Back-to-back, they cut through the wreckage of what used to be Caelan’s squad. The snow was a slurry of gore and broken bodies, but each step was a reclamation. Caelan fought with nothing left to lose, each strike fueled by the memory of Marek’s last breath and the promise he had failed to keep. Ronan covered the flanks, every movement precise, economical, as if he’d already measured the cost of every second and found it lacking.
A rebel tried to grab Caelan from behind. Ronan’s sword came up, lopping off two fingers and half the man’s face. The rebel screamed, dropped to the ground, and Ronan finished him with a heel to the throat.

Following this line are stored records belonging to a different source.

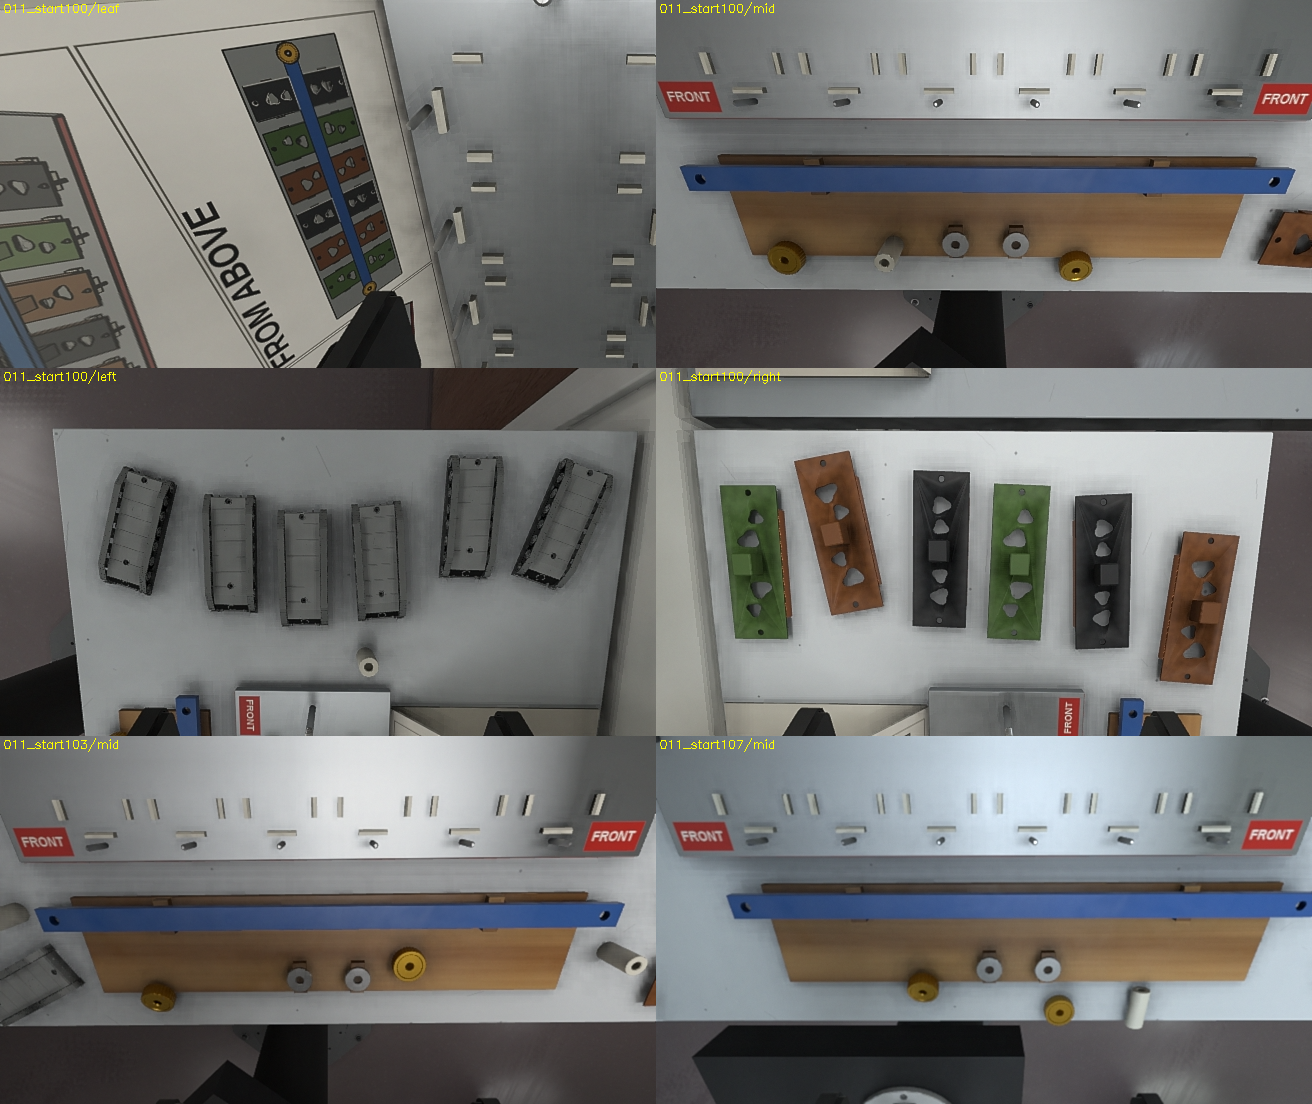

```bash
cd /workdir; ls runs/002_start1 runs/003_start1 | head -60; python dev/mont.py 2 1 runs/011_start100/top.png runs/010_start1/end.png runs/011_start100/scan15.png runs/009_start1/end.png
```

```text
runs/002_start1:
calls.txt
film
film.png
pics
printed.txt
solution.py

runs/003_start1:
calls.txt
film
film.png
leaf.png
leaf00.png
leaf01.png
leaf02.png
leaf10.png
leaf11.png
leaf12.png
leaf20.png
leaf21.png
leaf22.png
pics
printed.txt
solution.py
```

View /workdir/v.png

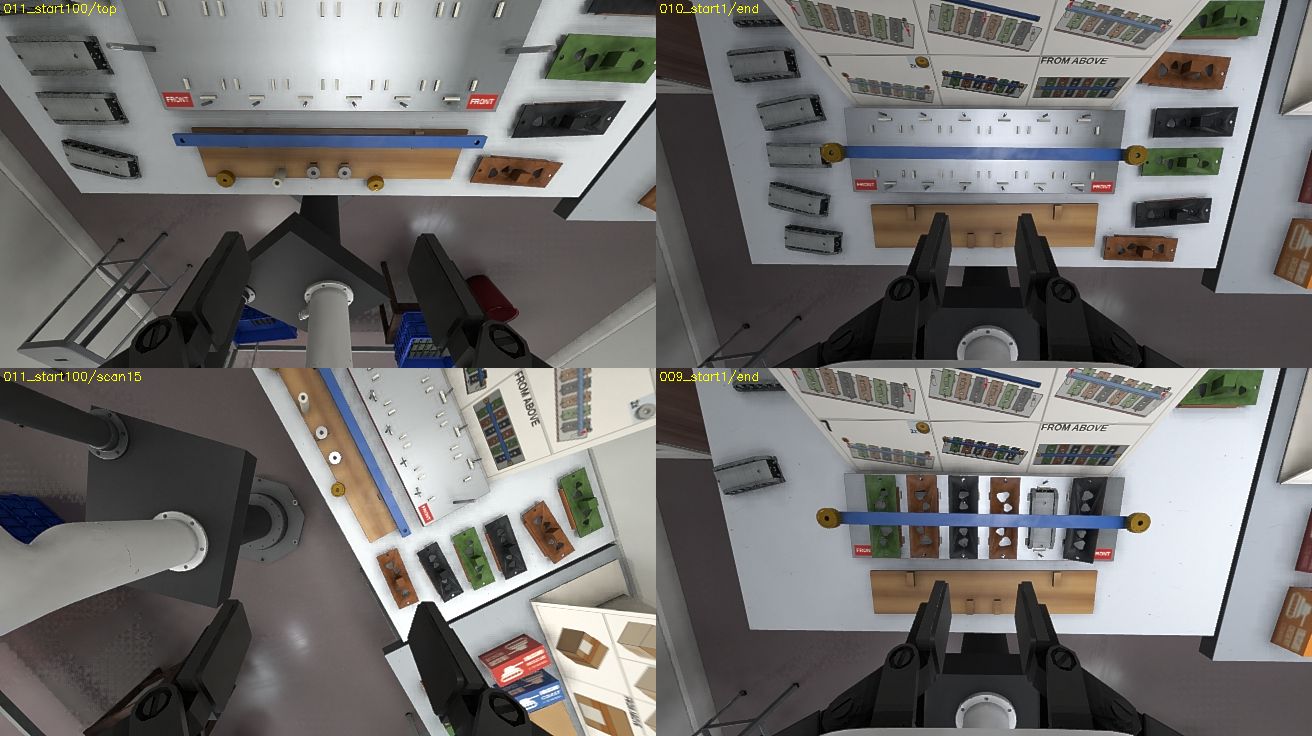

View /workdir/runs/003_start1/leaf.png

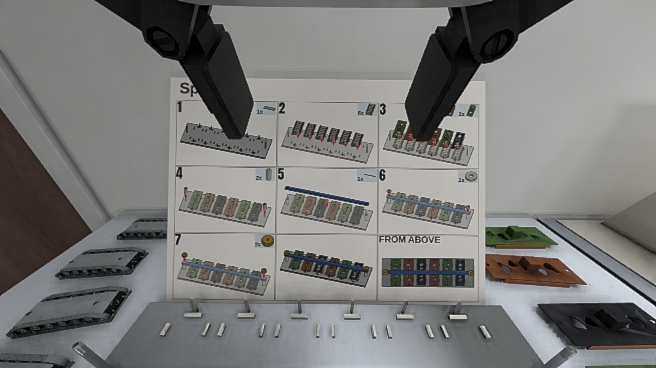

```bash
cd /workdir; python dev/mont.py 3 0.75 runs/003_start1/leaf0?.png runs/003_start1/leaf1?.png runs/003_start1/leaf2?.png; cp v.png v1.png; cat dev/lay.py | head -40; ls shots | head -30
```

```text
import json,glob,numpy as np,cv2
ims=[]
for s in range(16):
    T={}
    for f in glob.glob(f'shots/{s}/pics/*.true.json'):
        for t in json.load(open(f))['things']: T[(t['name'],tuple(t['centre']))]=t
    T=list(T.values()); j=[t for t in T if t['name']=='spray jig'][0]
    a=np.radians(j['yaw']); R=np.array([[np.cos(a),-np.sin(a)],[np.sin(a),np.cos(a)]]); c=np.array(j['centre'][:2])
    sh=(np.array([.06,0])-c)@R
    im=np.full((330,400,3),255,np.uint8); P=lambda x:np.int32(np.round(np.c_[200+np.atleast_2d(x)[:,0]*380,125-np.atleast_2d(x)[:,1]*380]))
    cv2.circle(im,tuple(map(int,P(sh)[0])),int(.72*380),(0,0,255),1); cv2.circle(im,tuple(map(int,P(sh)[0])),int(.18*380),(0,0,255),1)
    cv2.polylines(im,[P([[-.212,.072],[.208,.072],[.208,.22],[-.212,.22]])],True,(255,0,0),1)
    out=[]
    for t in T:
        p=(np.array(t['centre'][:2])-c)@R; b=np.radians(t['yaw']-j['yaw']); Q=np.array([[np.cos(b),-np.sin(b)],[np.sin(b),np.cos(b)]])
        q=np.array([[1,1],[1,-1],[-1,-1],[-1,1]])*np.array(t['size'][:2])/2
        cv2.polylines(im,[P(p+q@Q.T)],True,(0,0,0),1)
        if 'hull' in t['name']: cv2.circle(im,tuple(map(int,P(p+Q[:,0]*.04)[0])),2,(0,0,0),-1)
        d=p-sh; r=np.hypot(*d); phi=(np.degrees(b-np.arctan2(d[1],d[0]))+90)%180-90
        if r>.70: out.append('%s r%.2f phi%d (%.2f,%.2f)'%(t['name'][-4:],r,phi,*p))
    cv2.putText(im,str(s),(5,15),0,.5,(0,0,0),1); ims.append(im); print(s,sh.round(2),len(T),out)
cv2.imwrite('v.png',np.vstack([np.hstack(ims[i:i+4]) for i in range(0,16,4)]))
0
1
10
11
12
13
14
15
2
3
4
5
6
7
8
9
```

They made it to the edge of the clearing before the rebels realized the fight was slipping away. A guttural shout, a flurry of desperate arrows, but then the line broke, the fanatics scattering into the trees, their faith in the cause not quite enough to keep them from the primal instinct to survive.
Silence.
Caelan turned, searching for any other survivors, but only saw Ronan, leaning against a tree, blood dripping in thick, slow pulses from his ruined shoulder. He looked back toward the heart of the battlefield, toward the pit near where Marek still lay. Ronan saw the direction of his gaze. “Go. I’ll watch your back.”
Caelan stumbled across the churned snow, hands numb, head ringing. He found Marek where he had left him, body already stiffening, eyes open and clouded. Caelan knelt, the cold pressing through his pants, and cradled Marek’s head in his lap. He closed the lieutenant’s eyes with two trembling fingers, leaving a smear of blood across the lids.
He stayed there, rocking the body, not crying, there was nothing left in him to make tears. Just the ache, the hollow thump of a heart too tired to mourn. The smell of copper filled his nose. His tongue tasted salt, iron, and the ghost of poison from earlier. He realized his hands were shaking, the adrenaline leaving him spent.
He spoke, voice raw and unfamiliar. “You were right,” he told Marek. “Should have let the pack run. Should have saved yourself. Should have… ” He stopped, unable to finish. Behind him, Ronan approached, footsteps deliberate. He crouched beside Caelan, favoring his wounded arm, and waited. After a minute, Caelan said, “Is it worth it? Any of this? The Queen, the realm. Is it worth losing all of them?”
Ronan did not answer right away. He looked at the bodies, at the snow, at the sky, which had lightened from black to the bruised blue of pre-dawn. “Doesn’t matter,” he said. “We chose. And now we see it through.” Caelan nodded once, his head low. He let Marek’s body settle into the snow, then stood.
They walked back through the clearing together, the silence heavier than before. When they reached the perimeter, Caelan looked at Ronan’s wound. “You need a medic.” Ronan smirked. “Not my first cut.” “Won’t be your last,” Caelan said.
At the edge of the woods, Caelan turned for a final look. The bodies were just shapes now, the snow already erasing the details. Only the blood remained, a record no wind would ever fully scour away. He pulled his cloak tighter, ignoring the pain in his leg and arm, and started south. Ronan followed, one hand pressed to his shoulder, the other resting on the hilt of his blade.
They didn’t speak again until the forest had swallowed the field, and only the memory of what they’d lost remained. In the hush, the echo of Marek’s last words came back to him: My Alpha. Tell my mate…
Caelan promised he would. But the woods, as always, offered no reply.